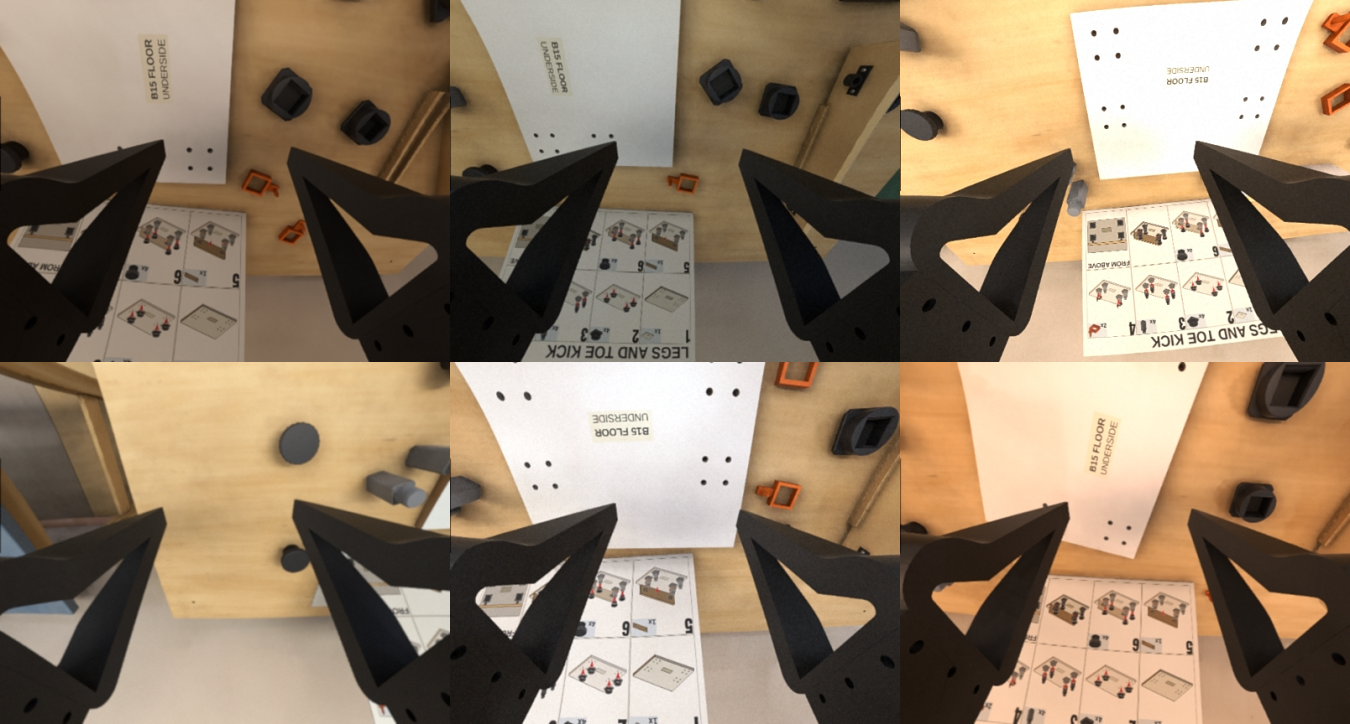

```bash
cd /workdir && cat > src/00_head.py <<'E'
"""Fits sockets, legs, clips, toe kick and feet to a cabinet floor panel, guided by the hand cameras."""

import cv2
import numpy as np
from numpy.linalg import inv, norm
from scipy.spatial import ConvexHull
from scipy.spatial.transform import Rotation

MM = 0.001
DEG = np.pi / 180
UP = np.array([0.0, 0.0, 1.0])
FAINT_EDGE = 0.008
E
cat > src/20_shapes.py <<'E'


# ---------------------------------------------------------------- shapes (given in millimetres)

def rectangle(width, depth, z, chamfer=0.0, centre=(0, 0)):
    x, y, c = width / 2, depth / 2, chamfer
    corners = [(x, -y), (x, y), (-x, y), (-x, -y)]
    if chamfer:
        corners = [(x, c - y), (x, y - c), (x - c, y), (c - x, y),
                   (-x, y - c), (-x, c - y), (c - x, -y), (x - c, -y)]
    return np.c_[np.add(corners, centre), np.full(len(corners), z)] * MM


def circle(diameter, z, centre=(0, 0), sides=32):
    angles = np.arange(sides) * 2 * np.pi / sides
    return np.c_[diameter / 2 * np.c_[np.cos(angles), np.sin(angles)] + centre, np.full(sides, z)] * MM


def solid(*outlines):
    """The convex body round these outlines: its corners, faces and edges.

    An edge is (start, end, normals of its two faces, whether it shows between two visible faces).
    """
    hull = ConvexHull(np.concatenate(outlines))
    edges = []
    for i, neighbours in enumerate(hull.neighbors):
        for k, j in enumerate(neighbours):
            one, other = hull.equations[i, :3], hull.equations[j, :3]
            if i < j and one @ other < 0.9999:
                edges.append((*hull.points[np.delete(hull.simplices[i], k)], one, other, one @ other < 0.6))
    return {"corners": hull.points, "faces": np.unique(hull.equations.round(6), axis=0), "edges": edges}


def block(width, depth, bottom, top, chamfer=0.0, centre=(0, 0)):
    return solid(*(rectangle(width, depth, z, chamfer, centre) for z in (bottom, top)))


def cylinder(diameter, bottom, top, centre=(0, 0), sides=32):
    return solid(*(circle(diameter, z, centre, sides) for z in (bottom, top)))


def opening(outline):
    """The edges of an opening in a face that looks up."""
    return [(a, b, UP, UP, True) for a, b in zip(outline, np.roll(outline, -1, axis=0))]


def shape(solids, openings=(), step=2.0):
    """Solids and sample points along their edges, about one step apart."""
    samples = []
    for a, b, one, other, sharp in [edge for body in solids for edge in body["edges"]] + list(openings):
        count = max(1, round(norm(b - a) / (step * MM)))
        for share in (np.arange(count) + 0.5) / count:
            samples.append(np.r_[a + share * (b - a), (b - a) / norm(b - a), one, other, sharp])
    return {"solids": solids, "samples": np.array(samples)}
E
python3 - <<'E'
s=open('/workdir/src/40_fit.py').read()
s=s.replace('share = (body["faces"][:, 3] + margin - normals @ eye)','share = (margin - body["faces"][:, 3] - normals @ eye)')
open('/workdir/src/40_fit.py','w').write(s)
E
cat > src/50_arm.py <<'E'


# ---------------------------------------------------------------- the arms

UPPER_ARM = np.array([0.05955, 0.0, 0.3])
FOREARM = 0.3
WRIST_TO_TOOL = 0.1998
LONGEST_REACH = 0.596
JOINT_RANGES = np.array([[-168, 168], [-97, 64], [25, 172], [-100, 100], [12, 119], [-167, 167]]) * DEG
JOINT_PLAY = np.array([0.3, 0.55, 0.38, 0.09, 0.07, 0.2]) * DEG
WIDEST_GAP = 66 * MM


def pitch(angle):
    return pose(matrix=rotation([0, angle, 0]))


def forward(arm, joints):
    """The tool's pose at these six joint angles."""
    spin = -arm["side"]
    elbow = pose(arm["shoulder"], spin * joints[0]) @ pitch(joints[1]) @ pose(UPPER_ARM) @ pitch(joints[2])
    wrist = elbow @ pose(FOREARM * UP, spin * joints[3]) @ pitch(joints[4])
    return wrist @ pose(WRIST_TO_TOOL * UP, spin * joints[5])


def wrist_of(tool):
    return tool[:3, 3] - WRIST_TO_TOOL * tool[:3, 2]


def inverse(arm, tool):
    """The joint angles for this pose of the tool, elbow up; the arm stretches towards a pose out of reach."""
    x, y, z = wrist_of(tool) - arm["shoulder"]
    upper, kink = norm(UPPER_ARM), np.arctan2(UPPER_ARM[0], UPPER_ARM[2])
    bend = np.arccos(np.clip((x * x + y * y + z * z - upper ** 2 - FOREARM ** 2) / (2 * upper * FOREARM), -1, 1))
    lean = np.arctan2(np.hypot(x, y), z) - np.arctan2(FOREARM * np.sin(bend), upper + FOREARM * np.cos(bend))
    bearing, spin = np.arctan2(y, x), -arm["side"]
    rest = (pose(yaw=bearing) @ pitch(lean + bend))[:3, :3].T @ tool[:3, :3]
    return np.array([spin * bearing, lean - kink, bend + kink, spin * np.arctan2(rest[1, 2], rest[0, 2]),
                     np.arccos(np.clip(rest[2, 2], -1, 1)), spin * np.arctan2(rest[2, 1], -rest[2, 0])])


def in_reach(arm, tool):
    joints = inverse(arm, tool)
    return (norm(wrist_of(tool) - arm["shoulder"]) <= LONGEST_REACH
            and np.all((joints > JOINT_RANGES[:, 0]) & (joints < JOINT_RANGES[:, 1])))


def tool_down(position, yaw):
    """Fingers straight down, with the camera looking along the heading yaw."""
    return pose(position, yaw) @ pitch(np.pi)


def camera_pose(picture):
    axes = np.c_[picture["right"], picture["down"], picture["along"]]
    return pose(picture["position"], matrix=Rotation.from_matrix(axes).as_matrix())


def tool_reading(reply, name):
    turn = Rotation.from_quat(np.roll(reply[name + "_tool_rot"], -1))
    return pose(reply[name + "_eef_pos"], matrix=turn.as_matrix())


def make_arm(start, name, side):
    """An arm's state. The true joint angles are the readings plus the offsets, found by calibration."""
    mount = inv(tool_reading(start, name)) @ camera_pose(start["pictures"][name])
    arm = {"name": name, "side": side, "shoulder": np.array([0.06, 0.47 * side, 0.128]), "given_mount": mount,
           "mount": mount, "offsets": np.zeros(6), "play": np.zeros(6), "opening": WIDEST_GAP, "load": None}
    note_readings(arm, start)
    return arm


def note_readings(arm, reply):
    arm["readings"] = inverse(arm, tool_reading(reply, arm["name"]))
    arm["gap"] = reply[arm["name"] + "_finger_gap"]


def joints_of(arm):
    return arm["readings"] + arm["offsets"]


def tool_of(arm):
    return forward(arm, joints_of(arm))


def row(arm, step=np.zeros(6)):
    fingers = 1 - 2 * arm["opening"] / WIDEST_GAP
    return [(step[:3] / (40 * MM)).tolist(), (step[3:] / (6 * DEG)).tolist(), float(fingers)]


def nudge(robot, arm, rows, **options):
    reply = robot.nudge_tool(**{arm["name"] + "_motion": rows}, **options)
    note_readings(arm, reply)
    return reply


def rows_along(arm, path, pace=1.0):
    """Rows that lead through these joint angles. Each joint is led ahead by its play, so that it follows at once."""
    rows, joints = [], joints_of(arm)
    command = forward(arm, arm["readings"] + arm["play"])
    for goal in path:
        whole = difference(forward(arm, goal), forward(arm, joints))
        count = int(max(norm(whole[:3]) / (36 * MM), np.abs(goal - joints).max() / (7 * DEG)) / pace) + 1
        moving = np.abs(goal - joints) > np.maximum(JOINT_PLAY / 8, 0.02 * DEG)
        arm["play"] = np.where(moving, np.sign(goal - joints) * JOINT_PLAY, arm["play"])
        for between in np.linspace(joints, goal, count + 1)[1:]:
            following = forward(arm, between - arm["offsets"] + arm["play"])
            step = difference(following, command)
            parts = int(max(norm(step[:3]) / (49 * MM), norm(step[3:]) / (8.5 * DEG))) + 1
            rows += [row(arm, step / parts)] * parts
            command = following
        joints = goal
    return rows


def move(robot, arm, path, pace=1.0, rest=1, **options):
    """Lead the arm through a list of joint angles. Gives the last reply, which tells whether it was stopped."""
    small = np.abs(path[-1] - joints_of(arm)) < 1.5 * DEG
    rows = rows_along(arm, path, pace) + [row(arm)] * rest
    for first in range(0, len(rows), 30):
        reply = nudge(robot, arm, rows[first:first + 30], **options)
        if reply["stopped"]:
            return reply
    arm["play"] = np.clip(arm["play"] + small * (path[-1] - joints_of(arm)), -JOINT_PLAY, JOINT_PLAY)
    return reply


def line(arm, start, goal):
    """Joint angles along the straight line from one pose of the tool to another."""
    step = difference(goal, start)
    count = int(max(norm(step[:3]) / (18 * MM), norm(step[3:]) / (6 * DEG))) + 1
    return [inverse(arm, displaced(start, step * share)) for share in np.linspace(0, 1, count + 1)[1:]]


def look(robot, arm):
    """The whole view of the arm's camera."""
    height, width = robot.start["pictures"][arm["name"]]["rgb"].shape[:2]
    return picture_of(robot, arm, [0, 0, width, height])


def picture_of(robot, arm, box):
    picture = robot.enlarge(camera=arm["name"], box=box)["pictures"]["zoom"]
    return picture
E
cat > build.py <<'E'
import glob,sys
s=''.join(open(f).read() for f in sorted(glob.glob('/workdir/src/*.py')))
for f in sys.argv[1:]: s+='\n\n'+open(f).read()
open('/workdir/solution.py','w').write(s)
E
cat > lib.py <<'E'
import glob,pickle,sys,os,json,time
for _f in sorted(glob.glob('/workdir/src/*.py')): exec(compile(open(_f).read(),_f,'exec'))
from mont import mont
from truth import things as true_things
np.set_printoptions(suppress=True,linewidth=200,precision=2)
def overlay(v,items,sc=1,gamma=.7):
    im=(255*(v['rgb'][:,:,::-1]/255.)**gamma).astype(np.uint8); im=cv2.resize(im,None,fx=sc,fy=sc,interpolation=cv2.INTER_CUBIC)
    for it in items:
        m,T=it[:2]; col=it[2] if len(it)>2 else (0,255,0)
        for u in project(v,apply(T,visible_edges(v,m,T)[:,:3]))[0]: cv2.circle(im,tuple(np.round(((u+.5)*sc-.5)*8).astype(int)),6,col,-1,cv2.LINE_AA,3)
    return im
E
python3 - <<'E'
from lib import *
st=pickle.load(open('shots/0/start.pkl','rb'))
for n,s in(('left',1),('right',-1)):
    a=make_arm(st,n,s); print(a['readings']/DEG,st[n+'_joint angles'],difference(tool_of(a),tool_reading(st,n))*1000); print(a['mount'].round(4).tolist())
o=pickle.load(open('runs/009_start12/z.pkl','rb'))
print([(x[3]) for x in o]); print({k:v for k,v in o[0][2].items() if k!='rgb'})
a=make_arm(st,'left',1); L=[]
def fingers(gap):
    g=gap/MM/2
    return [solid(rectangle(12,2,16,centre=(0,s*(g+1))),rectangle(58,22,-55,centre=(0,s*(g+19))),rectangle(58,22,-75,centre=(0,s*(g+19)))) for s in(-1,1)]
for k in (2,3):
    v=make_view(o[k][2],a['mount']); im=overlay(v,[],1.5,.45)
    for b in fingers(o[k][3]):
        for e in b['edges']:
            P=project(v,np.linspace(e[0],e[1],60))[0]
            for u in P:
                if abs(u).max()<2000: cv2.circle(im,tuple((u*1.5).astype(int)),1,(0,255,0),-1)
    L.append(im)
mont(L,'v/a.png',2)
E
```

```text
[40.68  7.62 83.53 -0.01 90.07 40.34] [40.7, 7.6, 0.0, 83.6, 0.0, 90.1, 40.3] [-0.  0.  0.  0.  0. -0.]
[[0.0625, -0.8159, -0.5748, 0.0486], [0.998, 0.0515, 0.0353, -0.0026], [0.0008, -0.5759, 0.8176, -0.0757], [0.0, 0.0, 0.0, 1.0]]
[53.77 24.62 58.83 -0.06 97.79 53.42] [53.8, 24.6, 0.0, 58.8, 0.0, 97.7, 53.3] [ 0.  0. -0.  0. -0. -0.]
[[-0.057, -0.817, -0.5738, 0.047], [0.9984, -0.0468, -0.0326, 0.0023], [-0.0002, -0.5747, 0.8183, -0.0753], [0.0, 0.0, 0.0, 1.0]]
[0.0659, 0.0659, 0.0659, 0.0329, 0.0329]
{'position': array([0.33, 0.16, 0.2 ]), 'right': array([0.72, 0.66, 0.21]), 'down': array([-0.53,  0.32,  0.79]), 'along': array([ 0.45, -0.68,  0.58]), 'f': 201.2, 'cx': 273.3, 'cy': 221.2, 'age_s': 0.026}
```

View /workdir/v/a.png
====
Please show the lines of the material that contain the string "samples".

    samples = []
            samples.append(np.r_[a + share * (b - a), (b - a) / norm(b - a), one, other, sharp])
    return {"solids": solids, "samples": np.array(samples)}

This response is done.